Research of Applying Genetic Alogrithm to Design Data Warehouse and Performance analysis

Autor: Wen-Yi Liu, 劉文義
Rok vydání: 2005
Druh dokumentu: 學位論文 ; thesis
Popis: 93
Today, maintenance management has been one of the most important tasks in manufacturing. The aims of maintenance strategies are to reduce maintenance costs while improving maintenance operation and to help the maintenance managers to make the right decision at the right time in the right place.
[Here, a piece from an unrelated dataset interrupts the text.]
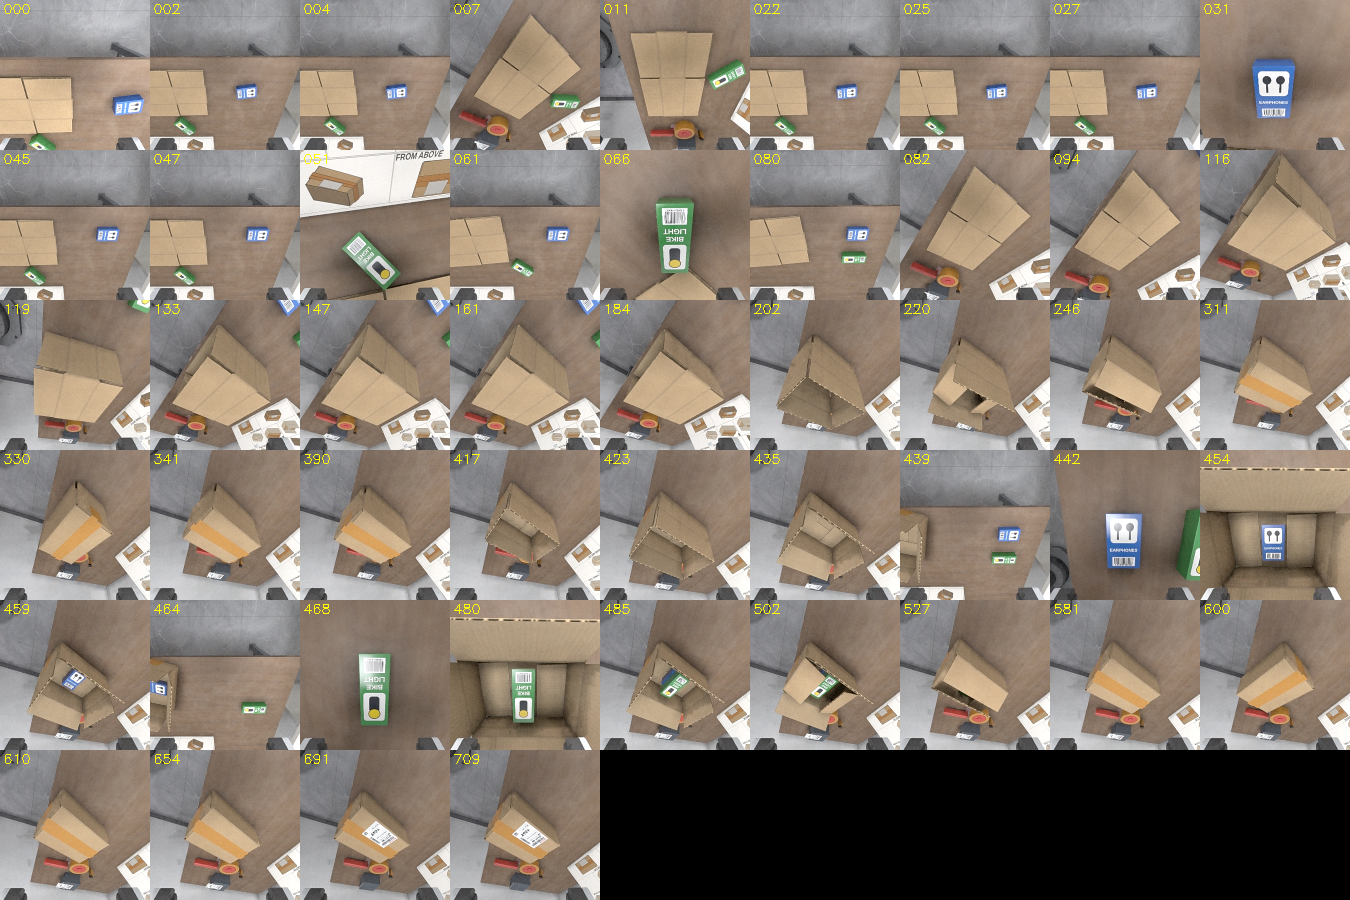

Computerized maintenance management systems(CMMS) can help us to deal with these maintenance tasks, but doesn’t have Decision Support System (DSS) capability. In this thesis, we design a data warehouse for Equipment Management System(EMS) to help the manager inquire and make decision by different dimension in a quickly and flexible way. Many cubes, such as MTTR, MTBF, Spare response time,… are created using the flake schemas. Finally, some concluding remarks are made. The results of this research will also provide a reference model for enterprise when EMS data warehouise is evaluated as a To Be system. For data cube selection, in order to minimize query time under the storage limit, we adopt partial materialized way to select data cubes. In this thesis, we use three ways to select data cubes:Greedy algorithm, FGS+GA, which incorporate genetic algorithm with forward greedy algorithm and BGS+GA, which incorporates genetic algorithm with forward greedy algorithm. According to our experiments, in case of most of storage constraint, the solution generated by FGS+GA is as well as the solution generated by BGS+GA, and both of them is superior to that found by Greedy algorithm. Furthermore, when we compare the efficiency of FGS+GA with BGS+GA, we find that the efficiency of FGS+GA is superior to BGS+GA. For performance anlysis, we compare the query time and space utilication of the selected cubes obtained by method we proposed with all materialized way. According to our experiments, the results obtained from our method can decrease 70% of storage space, and the query time of our method is as well as all materialized way.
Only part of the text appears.